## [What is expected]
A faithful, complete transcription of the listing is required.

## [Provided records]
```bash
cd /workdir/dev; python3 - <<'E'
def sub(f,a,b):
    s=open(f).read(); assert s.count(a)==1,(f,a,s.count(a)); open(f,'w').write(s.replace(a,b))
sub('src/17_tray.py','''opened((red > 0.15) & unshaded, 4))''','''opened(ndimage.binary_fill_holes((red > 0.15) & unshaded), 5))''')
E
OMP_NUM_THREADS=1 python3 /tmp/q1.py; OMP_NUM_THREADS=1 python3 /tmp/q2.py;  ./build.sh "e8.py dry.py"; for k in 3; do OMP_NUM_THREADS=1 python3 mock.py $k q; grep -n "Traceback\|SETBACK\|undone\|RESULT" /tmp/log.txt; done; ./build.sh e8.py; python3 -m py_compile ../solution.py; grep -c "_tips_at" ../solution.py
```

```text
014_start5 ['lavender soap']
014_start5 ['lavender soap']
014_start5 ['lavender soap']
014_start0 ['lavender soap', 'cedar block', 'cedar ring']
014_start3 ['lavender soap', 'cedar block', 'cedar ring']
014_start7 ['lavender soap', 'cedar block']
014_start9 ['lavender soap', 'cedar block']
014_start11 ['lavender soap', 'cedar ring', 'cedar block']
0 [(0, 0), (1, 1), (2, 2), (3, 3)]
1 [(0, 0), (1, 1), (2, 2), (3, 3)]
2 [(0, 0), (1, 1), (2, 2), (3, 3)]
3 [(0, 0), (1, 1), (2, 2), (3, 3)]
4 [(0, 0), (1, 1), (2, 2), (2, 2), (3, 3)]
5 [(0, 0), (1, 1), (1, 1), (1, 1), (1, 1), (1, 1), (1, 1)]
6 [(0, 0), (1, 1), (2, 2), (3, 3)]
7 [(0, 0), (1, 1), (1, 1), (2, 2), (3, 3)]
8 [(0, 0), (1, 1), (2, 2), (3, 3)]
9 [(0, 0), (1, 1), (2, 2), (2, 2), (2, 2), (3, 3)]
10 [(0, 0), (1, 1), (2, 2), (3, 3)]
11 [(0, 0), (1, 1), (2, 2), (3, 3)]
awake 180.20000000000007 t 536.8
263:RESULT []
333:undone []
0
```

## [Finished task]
```bash
cd /workdir/dev; python3 - <<'E'
def sub(f,a,b):
    s=open(f).read(); assert s.count(a)==1,(f,a,s.count(a)); open(f,'w').write(s.replace(a,b))
sub('src/17_tray.py','''opened((red > 0.15) & unshaded, 4))''','''opened(ndimage.binary_fill_holes((red > 0.15) & unshaded), 5))''')
E
OMP_NUM_THREADS=1 python3 /tmp/q1.py; OMP_NUM_THREADS=1 python3 /tmp/q2.py;  ./build.sh "e8.py dry.py"; for k in 3; do OMP_NUM_THREADS=1 python3 mock.py $k q; grep -n "Traceback\|SETBACK\|undone\|RESULT" /tmp/log.txt; done; ./build.sh e8.py; python3 -m py_compile ../solution.py; grep -c "_tips_at" ../solution.py
```

```text
014_start5 ['lavender soap']
014_start5 ['lavender soap']
014_start5 ['lavender soap']
014_start0 ['lavender soap', 'cedar block', 'cedar ring']
014_start3 ['lavender soap', 'cedar block', 'cedar ring']
014_start7 ['lavender soap', 'cedar block']
014_start9 ['lavender soap', 'cedar block']
014_start11 ['lavender soap', 'cedar ring', 'cedar block']
0 [(0, 0), (1, 1), (2, 2), (3, 3)]
1 [(0, 0), (1, 1), (2, 2), (3, 3)]
2 [(0, 0), (1, 1), (2, 2), (3, 3)]
3 [(0, 0), (1, 1), (2, 2), (3, 3)]
4 [(0, 0), (1, 1), (2, 2), (2, 2), (3, 3)]
5 [(0, 0), (1, 1), (1, 1), (1, 1), (1, 1), (1, 1), (1, 1)]
6 [(0, 0), (1, 1), (2, 2), (3, 3)]
7 [(0, 0), (1, 1), (1, 1), (2, 2), (3, 3)]
8 [(0, 0), (1, 1), (2, 2), (3, 3)]
9 [(0, 0), (1, 1), (2, 2), (2, 2), (2, 2), (3, 3)]
10 [(0, 0), (1, 1), (2, 2), (3, 3)]
11 [(0, 0), (1, 1), (2, 2), (3, 3)]
awake 180.20000000000007 t 536.8
263:RESULT []
333:undone []
0
```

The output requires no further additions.